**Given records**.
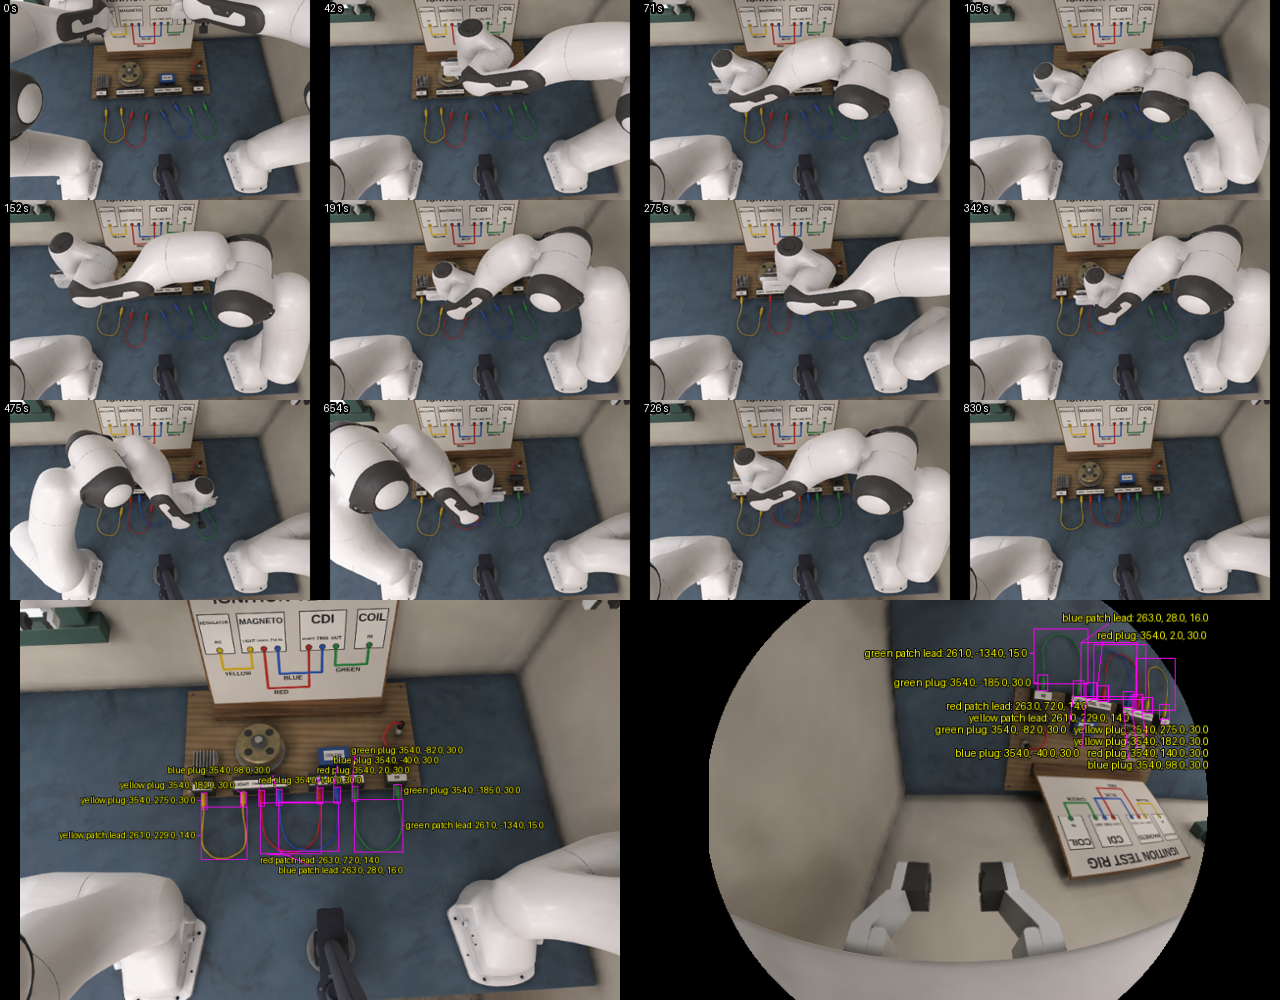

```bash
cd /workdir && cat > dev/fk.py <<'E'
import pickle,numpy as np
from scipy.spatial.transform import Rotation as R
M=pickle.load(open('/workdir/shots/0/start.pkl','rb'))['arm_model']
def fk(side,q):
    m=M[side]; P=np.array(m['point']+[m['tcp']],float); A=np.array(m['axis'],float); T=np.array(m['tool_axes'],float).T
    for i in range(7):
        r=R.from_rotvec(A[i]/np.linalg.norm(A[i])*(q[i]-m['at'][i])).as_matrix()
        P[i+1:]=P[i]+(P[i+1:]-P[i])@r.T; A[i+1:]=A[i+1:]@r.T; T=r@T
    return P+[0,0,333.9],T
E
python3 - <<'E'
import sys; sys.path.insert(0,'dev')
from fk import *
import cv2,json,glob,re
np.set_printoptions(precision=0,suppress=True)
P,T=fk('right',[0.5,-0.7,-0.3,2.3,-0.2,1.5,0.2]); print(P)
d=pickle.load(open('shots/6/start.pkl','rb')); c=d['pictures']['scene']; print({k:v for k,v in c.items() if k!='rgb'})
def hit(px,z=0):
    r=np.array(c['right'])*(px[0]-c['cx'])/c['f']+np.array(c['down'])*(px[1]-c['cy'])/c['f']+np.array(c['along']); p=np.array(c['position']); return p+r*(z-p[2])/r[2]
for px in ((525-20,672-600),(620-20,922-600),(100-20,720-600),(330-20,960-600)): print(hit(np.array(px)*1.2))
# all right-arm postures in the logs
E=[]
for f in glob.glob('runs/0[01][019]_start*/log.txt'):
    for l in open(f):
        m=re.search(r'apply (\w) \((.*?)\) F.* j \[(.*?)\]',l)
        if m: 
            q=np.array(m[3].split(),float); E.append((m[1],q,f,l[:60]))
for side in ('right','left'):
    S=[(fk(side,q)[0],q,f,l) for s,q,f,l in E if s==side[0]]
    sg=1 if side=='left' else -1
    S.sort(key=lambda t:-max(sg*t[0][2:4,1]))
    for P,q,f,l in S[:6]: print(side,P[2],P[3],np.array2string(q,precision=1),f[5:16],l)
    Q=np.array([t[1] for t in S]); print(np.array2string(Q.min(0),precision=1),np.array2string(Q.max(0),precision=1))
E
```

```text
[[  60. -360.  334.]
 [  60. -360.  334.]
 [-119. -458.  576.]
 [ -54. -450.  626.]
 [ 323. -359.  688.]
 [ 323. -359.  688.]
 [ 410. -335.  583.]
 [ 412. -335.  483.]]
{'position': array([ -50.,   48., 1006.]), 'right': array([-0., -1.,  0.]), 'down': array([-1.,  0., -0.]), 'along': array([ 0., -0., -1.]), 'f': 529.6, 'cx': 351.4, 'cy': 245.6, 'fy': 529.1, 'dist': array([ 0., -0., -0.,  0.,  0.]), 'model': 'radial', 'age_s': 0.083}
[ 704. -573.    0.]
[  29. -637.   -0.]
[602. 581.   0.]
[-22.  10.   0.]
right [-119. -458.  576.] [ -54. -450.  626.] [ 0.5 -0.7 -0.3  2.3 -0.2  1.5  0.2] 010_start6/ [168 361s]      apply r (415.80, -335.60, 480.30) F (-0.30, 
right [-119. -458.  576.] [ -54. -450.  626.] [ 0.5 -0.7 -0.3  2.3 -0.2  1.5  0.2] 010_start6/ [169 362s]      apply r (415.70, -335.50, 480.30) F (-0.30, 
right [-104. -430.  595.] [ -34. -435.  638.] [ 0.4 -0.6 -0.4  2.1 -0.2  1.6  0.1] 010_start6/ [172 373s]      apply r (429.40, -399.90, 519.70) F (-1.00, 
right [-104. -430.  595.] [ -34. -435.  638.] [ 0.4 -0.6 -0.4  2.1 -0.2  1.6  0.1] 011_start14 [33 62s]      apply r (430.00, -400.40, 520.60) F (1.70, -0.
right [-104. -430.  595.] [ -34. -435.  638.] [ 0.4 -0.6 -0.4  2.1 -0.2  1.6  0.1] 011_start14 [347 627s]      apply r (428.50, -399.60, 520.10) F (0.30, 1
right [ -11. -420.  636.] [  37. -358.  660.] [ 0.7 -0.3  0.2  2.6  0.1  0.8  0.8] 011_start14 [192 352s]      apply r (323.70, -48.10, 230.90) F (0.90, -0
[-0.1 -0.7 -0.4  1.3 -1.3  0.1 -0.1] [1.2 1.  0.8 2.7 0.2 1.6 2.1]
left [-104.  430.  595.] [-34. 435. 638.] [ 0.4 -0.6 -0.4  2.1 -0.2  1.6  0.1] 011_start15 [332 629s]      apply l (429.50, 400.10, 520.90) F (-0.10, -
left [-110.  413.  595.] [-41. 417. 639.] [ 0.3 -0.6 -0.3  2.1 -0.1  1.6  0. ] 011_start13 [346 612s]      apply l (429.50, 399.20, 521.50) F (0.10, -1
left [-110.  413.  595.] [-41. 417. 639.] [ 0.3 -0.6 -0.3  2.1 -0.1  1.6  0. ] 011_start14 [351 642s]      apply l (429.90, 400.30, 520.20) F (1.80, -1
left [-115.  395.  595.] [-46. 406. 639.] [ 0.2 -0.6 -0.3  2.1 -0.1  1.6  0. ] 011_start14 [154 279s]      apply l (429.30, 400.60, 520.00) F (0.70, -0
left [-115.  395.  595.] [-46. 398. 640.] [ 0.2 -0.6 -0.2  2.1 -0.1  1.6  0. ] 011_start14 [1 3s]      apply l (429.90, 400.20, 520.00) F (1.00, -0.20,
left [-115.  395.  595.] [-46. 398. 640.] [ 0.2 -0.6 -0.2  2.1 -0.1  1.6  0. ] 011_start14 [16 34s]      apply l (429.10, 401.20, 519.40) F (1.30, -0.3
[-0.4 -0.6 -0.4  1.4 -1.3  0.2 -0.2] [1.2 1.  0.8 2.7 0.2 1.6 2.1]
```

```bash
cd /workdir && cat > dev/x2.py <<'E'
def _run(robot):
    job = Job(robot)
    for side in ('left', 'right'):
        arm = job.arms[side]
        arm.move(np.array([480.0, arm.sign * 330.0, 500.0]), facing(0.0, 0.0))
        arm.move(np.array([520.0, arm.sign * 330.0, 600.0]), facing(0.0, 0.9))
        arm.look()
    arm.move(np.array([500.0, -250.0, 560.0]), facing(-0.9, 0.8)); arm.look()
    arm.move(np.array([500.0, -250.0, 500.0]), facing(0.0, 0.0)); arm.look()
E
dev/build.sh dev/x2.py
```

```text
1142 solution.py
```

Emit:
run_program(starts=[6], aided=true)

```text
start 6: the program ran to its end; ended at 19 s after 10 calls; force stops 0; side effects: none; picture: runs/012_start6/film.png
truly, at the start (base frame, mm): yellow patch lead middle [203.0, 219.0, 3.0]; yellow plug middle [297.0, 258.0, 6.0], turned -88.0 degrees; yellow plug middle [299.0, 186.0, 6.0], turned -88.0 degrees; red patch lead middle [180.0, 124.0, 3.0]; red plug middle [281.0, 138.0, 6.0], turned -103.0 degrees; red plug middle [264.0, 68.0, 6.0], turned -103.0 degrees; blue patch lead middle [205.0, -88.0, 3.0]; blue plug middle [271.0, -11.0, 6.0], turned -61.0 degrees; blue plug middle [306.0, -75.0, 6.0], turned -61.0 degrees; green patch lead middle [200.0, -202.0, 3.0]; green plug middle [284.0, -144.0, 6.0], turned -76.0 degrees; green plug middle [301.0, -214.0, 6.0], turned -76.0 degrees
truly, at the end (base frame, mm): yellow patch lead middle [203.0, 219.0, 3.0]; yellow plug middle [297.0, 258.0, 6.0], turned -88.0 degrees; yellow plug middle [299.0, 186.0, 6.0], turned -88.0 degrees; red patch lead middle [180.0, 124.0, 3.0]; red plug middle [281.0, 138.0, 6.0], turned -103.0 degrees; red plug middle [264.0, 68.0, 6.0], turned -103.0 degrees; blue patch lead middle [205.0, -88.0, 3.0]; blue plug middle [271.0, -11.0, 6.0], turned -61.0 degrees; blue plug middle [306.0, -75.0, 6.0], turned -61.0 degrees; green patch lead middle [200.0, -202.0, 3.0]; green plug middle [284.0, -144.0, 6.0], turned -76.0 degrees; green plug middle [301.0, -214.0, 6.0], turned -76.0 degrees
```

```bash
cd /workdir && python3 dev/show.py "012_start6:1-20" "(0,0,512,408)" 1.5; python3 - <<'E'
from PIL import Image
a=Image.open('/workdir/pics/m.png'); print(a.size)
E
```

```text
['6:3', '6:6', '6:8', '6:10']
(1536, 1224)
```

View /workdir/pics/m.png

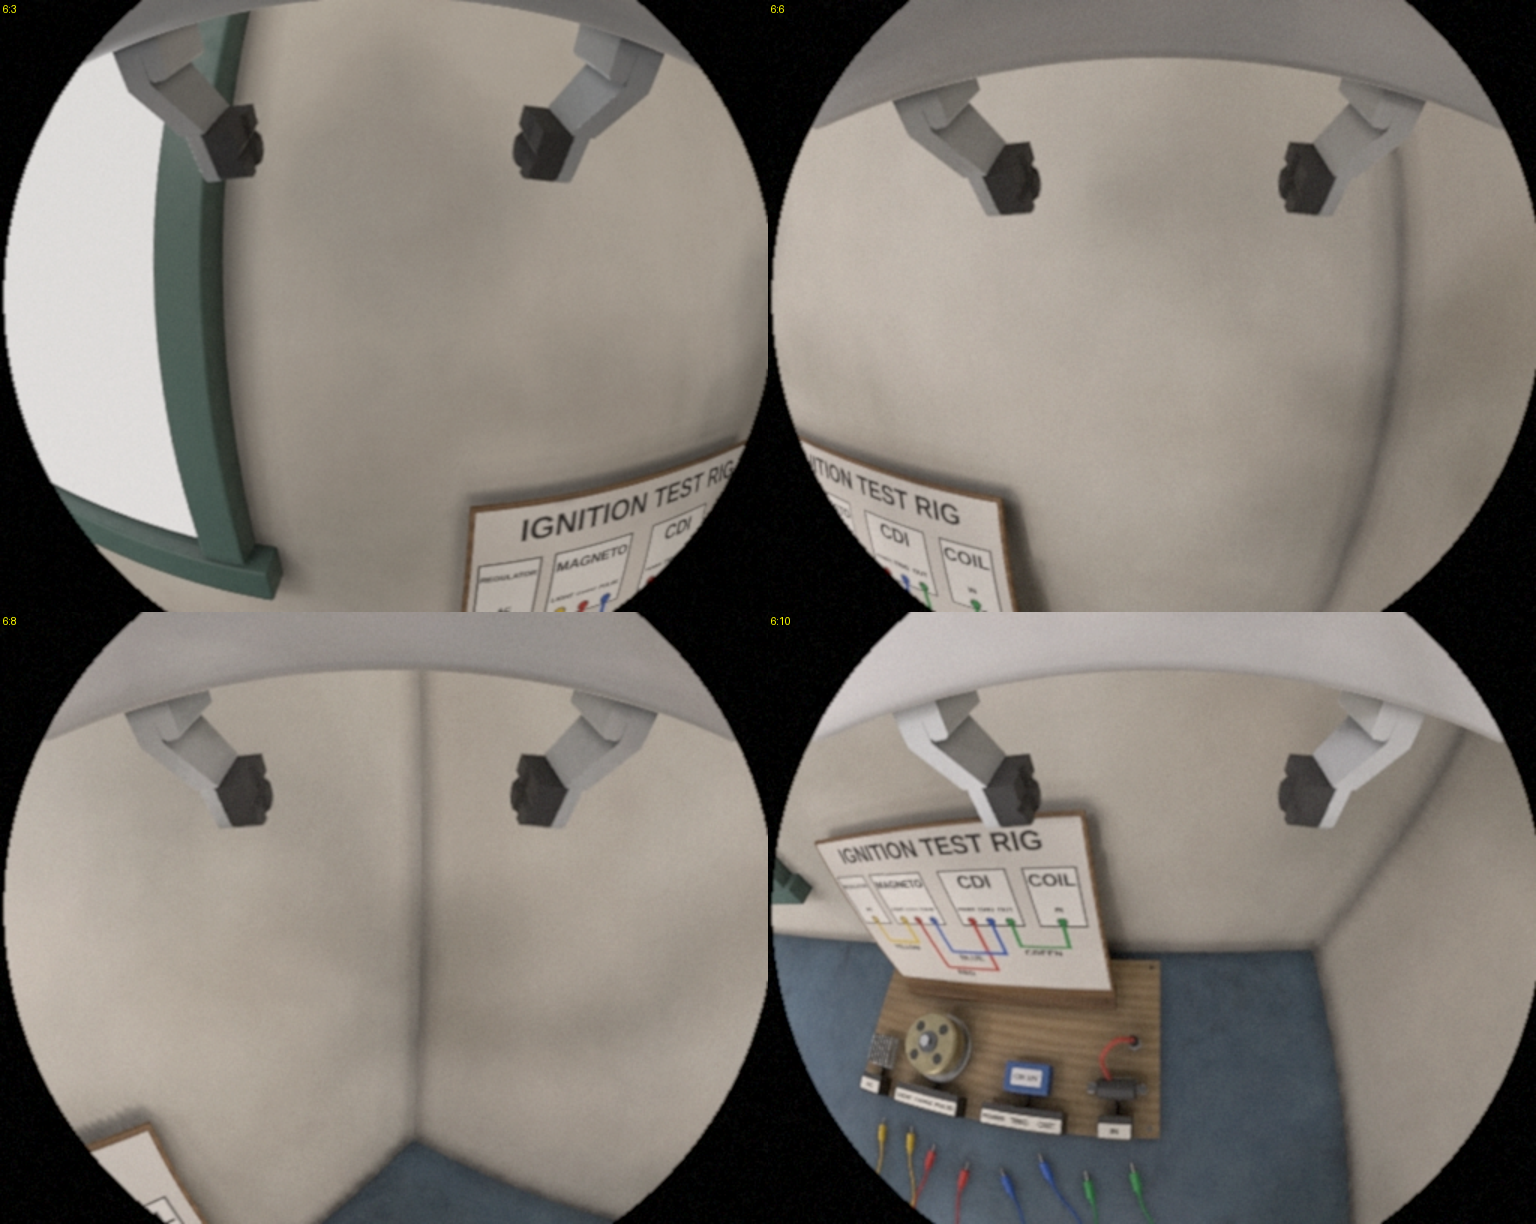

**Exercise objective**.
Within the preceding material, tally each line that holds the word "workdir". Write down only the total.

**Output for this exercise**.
6